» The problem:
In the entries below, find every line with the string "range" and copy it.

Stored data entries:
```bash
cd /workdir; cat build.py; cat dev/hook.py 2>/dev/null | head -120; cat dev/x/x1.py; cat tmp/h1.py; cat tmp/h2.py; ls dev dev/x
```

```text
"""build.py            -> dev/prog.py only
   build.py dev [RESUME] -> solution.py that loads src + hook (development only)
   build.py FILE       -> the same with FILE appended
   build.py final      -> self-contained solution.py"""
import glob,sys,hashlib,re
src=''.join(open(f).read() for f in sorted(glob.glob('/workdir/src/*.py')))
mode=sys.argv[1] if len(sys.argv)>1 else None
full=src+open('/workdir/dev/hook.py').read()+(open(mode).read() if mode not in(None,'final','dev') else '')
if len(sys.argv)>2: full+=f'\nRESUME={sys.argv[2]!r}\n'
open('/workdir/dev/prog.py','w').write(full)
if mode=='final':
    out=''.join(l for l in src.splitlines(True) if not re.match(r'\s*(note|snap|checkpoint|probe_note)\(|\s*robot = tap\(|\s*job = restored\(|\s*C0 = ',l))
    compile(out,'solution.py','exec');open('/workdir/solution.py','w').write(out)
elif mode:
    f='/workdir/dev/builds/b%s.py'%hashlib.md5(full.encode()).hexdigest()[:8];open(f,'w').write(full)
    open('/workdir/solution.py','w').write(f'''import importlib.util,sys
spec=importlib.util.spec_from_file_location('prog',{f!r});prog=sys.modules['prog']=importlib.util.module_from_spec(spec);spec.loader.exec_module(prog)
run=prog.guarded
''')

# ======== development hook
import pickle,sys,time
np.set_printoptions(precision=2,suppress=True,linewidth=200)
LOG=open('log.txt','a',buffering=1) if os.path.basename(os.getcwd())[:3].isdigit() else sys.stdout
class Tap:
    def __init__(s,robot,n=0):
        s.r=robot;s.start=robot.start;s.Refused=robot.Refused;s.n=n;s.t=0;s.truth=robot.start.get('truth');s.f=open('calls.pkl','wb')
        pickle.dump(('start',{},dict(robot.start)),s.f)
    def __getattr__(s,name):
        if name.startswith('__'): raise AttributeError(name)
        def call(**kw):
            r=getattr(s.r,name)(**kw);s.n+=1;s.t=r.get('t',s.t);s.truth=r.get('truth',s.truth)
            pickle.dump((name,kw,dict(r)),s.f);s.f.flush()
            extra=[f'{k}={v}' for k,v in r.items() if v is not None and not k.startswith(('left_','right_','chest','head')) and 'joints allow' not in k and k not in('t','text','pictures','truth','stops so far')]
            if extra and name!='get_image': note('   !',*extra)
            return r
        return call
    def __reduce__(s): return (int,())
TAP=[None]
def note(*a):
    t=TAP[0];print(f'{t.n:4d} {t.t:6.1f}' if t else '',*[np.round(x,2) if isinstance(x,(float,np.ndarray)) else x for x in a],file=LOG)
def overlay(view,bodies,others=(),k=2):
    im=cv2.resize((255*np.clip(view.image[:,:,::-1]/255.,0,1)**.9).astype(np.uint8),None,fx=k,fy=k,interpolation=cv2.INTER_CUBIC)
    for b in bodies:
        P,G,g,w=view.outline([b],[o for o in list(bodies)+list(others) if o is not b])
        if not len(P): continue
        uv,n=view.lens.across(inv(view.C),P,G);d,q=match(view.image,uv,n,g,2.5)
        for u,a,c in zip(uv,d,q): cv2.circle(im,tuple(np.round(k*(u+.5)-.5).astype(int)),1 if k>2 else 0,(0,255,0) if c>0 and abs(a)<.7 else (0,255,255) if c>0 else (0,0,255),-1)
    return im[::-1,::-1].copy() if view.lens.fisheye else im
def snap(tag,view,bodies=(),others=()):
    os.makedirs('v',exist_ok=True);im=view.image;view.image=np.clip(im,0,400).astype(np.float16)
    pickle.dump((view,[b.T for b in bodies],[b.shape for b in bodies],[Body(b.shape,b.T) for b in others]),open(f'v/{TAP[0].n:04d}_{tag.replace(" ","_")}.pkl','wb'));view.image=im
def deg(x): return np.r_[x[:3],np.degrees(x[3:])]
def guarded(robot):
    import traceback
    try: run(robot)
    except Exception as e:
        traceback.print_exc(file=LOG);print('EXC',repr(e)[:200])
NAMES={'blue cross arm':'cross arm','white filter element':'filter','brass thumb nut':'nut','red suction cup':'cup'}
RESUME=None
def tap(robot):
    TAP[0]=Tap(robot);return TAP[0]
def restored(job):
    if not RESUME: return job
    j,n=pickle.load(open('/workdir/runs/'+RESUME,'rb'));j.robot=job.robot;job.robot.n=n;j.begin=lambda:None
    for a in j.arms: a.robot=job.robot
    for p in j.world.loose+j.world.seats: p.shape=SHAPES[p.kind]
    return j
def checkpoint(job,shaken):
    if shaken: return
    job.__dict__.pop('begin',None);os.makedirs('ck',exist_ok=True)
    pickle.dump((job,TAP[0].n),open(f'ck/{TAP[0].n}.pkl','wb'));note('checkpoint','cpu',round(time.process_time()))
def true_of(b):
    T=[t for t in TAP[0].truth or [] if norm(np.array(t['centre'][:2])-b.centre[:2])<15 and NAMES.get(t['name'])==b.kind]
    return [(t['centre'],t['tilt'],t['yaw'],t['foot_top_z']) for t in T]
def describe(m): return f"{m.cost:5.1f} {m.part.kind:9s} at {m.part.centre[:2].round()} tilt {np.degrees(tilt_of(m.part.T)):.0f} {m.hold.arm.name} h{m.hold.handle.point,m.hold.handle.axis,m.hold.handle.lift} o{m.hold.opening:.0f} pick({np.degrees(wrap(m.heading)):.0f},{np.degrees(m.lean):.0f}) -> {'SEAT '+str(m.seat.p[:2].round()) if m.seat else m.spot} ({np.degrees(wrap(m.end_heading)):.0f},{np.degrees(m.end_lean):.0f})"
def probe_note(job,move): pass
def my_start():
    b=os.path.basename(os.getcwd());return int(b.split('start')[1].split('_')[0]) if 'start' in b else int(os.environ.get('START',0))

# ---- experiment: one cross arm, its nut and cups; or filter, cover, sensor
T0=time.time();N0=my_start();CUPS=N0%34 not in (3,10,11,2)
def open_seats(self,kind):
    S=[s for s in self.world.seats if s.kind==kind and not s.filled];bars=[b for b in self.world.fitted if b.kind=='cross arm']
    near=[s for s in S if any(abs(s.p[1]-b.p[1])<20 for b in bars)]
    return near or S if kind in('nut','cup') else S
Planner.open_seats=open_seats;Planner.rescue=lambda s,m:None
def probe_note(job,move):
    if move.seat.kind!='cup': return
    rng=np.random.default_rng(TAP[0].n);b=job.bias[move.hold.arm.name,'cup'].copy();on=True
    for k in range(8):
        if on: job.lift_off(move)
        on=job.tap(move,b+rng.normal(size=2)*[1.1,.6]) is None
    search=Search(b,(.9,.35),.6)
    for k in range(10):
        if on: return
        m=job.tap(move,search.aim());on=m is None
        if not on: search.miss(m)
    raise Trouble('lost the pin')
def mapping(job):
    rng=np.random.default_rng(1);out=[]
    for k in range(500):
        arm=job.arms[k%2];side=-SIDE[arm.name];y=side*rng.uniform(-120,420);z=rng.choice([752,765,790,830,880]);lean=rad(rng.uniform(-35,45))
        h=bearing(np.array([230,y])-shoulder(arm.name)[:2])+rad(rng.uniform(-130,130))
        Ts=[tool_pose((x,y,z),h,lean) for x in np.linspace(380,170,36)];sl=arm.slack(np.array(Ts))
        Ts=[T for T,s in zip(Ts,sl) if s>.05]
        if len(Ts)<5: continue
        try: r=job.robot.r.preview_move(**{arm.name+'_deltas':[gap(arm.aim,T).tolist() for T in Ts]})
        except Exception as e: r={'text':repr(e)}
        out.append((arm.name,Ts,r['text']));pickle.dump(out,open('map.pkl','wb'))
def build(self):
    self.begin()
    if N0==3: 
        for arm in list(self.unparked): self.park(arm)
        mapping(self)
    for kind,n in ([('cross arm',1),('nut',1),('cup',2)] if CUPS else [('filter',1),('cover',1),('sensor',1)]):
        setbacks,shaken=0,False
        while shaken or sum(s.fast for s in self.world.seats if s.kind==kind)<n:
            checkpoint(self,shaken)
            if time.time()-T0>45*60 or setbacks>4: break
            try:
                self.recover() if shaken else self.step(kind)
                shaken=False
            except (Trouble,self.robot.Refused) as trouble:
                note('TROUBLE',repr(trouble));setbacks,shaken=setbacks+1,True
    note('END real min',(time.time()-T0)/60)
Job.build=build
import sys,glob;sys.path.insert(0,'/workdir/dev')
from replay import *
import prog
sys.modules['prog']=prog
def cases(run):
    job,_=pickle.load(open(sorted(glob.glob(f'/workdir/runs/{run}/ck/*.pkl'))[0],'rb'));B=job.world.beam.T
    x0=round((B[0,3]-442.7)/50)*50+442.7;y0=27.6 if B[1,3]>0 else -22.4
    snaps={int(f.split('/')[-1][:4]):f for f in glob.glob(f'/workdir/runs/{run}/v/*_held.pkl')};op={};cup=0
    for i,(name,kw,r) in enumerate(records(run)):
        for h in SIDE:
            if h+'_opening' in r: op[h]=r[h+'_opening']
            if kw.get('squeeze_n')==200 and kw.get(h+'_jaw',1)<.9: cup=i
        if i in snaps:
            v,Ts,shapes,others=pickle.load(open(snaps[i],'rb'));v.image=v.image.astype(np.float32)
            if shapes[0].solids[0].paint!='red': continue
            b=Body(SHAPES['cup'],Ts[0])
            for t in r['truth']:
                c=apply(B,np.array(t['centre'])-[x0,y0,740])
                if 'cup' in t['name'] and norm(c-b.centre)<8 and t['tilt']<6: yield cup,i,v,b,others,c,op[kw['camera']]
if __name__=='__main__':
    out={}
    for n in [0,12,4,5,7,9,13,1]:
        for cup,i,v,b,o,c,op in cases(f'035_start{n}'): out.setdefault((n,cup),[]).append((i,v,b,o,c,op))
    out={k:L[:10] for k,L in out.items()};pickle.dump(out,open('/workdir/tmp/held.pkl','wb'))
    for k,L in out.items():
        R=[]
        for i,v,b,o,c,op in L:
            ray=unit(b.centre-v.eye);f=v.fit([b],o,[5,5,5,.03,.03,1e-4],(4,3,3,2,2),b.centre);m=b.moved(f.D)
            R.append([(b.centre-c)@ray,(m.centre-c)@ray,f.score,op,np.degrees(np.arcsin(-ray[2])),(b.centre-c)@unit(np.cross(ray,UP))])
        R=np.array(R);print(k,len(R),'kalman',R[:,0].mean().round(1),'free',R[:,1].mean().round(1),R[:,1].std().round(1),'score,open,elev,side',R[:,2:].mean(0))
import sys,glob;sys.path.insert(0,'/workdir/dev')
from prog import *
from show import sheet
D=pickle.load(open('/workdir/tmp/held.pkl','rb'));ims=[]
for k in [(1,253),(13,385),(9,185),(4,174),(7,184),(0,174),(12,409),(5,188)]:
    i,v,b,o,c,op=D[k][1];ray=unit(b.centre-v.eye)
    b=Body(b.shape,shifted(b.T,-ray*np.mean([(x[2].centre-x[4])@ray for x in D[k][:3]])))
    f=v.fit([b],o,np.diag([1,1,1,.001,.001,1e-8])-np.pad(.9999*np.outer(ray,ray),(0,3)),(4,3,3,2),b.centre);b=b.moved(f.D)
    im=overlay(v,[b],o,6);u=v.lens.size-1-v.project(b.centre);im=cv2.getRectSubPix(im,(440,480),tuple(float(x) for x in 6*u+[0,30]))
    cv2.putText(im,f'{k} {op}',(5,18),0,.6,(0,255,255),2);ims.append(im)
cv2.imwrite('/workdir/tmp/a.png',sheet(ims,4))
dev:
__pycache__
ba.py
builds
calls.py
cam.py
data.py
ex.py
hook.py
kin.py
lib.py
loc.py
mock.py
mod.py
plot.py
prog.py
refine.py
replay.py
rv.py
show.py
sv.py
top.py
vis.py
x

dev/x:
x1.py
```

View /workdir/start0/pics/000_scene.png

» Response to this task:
    for k in range(8):
    for k in range(10):
    for k in range(500):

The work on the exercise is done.